Dear Catherine,
This past weekend, my first impulse was to email you after a dreadful, DREADFUL baby shower I hosted. It was in honor of my cousin; I suppose you could call her my family's Lydia Bennet. She is expecting her second child soon, yet is only 20. My extended family was worn out from helping the first time around, and as no one had offered a shower, I said that I would host one for the family. I should mention my family is very, very conservative Catholic, but this cousin has always marched to the beat of a different drummer. My aunt had sold or donated most of the baby things from the first time, expecting that experience not to be repeated until there were two rings on her daughter's left hand. Immediately after I offered, my cousin asked if she could invite three friends. Of course, I answered, three friends are fine.
Saturday approached, and everything was ready. I was taken aback when her first guest arrived and immediately helped herself to cake, but that was only the start. Another guest brought her husband. Six more friends arrived. Another brought her baby, and resolutely sat on the couch while her baby screamed the entire time. They sprawled over my furniture, texting away, and glared at my husband when he passed through. The invitations to the shower said from 1-3, and her friends stayed till 3:30 (to be fair, only a few received invitations).
What should I have done?!!?
Gratefully,
AmyDear Amy,
I suspect each reader will have a different method here and I welcome their perspectives. Honestly, with a list such as this, best to pick your battles, you are not going to correct it all in two hours, the best you can hope for is to salvage enough to have decent photos, possibly.
Frankly, I might have given up, grabbed the champagne and headed for the kitchen stool. But you, Amy, you are a fighter.
One thinks immediately of a sitcom when reading this, do they not? Some sort of
Married with Children brand of social disaster? You could act in kind, snatching cake from mouths and hands, gently replacing it, plastering it back together with a spatula while holding a screaming baby and noting, to the husband in attendance, "It's a bridal shower! If you want to stay, you must wear a dress!" Oh. No? Okay. Okay.

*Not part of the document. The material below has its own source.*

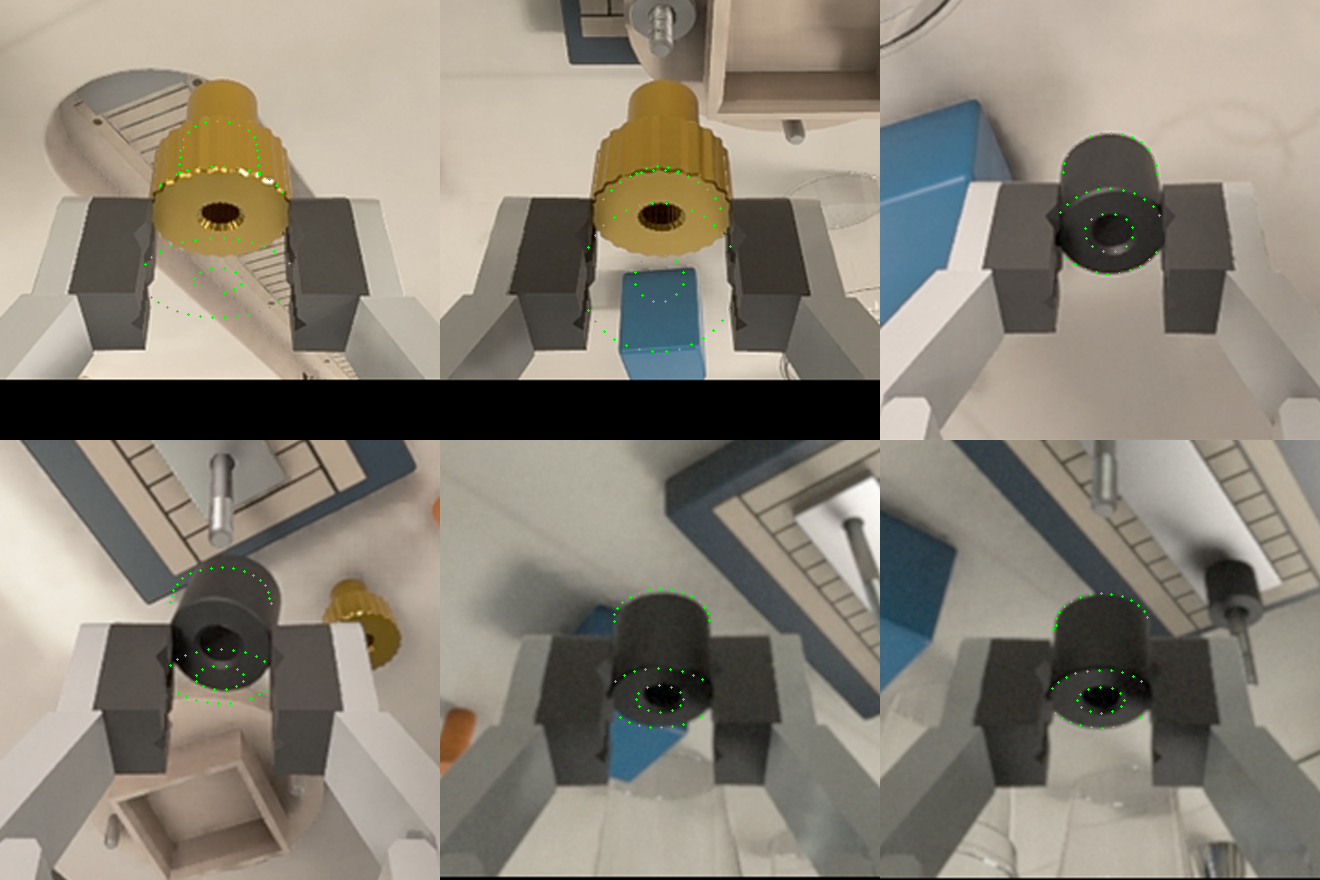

So, Amy. Surely, you did the best you could. In the end it is really about celebrating the impending child and you are right to swallow some of these slights for a family member. But you are within your rights to ask someone to step away from the cake, to announce the phones will be put away immediately as we are all here to celebrate Jenny's baby, to nod to the husband and say "there will be shower games, let me find your Cheetah ears, I hope you will play too!" to see if he doesn't run out to do an errand, and to mention gently to your cousin afterwards that you were not expecting quite so many guests and you would have
appreciated an accounting to make it that much better an event for she and her friends.
And then, you know, see the bottom of a wine bottle once they leave...
Be well, our lovely Amy, always glad to hear from you.